The rain and high water conditions on rivers and streams also have water levels high on many marshes and flowages. Waterfowl hunters heading out for the southern zone opener this Saturday may find access to many locations via vehicle or foot limited due to saturated soils and flooded wetlands. With all the extra water, hunters will have no trouble finding water to hunt in or around, but it also means the duck population may be spread out over a much larger area. Those who have scouted report seeing solid numbers for wood ducks, mallards and even a few lingering teal.
With every north wind, increasing numbers of migrant Canada geese have moved into the Horicon and Theresa marshes. Peak for goose and waterfowl migration is typically from the second week in October until the second week in November.

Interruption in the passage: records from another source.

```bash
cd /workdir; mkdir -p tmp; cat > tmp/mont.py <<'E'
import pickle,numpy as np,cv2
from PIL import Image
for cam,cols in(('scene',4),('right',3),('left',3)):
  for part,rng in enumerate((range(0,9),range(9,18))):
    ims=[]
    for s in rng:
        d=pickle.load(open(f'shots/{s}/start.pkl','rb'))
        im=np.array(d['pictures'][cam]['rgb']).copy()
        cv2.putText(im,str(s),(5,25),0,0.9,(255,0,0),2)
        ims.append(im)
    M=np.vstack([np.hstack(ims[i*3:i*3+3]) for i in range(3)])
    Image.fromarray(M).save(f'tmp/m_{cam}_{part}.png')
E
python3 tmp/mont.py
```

This Saturday people have three great opportunities to get up close with some of Wisconsin's more fascinating creatures that all play valuable roles in our ecosystem. Some 1,100 young sturgeon will swim free in the waters of Lake Michigan after being release at the 11th annual Sturgeon Fest at Lakeshore State Park near the Milwaukee Summerfest grounds. At the Milwaukee Public Museum, people can see live bats from Wisconsin and around the world, including the world's largest bat, the gigantic flying fox from southeast Asia at the Wisconsin Bat Festival. And at Havenwoods State Forest herpetologists will show about 25 species of snakes from Wisconsin and around the world during Snake Fest. All three events are free, but a state park sticker is needed for vehicle entrance into Havenwoods.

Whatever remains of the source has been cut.